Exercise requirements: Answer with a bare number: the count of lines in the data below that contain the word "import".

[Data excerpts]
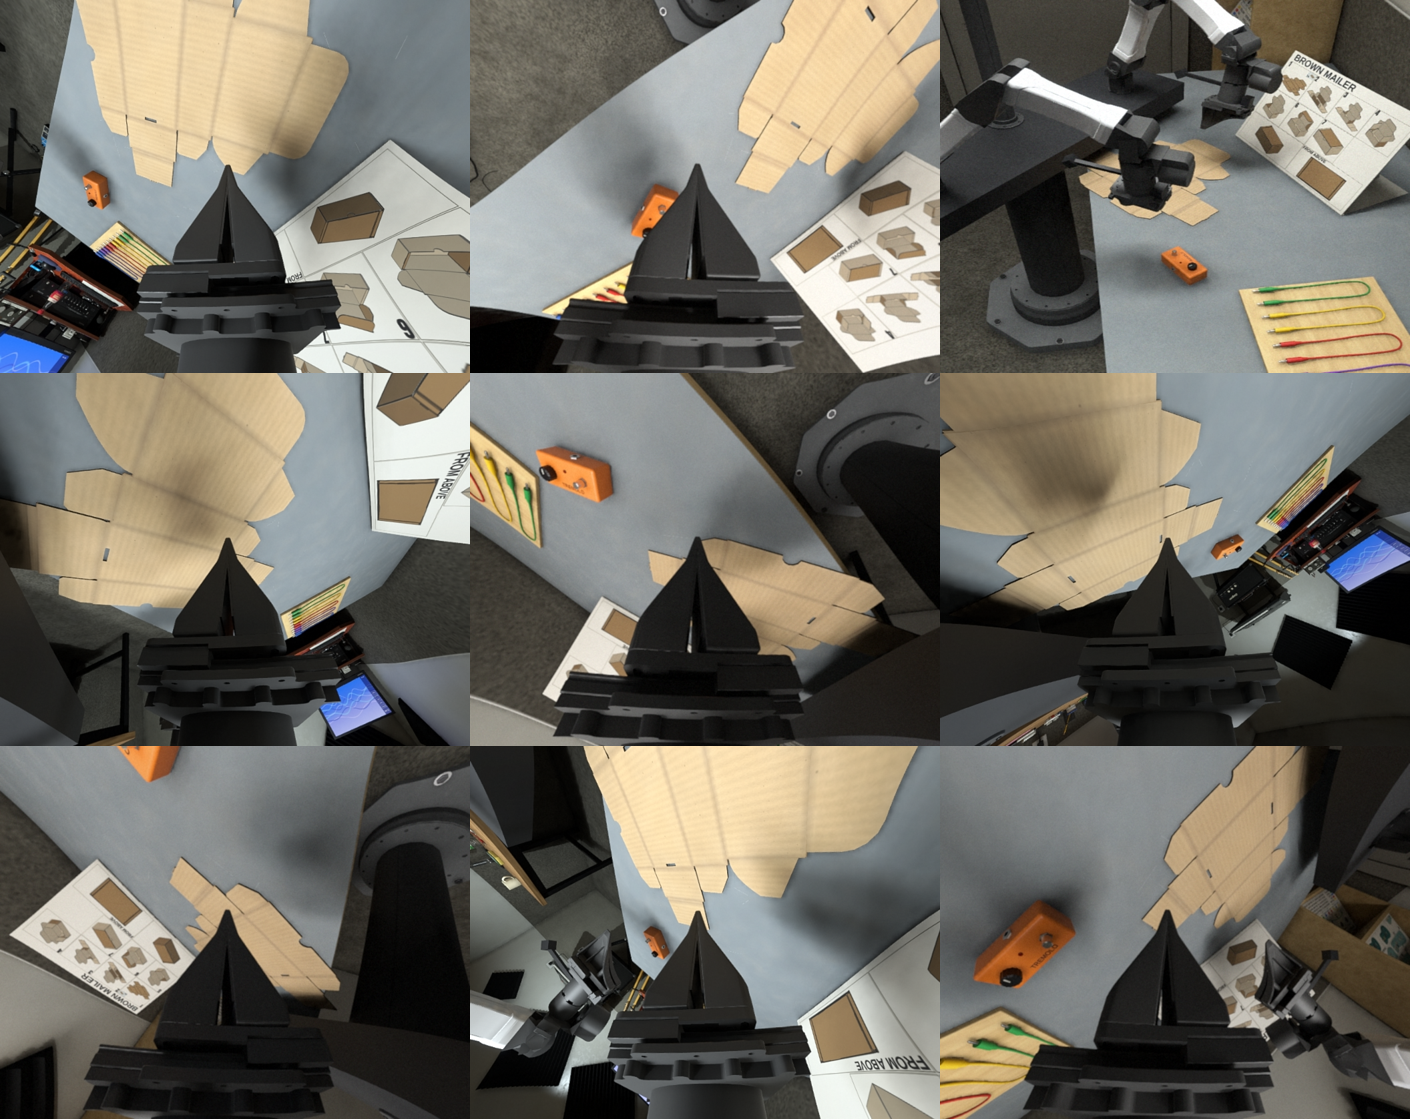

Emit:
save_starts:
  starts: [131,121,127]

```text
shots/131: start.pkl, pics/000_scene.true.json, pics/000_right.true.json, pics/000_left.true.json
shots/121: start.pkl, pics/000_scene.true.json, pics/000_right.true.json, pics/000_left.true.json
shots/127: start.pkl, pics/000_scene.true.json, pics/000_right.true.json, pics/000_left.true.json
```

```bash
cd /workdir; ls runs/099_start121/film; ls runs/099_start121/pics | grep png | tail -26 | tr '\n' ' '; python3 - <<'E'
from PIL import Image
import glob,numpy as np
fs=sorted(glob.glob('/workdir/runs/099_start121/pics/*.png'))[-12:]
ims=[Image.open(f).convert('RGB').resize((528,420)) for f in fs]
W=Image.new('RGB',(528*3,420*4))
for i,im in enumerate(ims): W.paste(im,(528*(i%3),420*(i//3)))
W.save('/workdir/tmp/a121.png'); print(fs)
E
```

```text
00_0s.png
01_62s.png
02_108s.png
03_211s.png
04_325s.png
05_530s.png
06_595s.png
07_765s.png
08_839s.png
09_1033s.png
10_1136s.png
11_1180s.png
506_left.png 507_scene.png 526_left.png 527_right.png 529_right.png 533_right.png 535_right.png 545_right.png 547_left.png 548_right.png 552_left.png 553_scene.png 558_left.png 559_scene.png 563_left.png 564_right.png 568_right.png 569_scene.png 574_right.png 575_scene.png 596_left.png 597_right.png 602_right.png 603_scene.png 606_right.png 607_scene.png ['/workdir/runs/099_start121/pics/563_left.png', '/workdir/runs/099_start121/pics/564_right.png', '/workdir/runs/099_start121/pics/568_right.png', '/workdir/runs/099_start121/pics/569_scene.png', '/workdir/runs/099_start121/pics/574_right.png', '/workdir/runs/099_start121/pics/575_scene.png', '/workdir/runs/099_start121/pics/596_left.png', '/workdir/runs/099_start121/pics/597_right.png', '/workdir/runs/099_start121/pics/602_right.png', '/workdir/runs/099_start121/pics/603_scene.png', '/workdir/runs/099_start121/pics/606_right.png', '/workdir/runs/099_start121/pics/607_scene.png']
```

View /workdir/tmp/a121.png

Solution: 2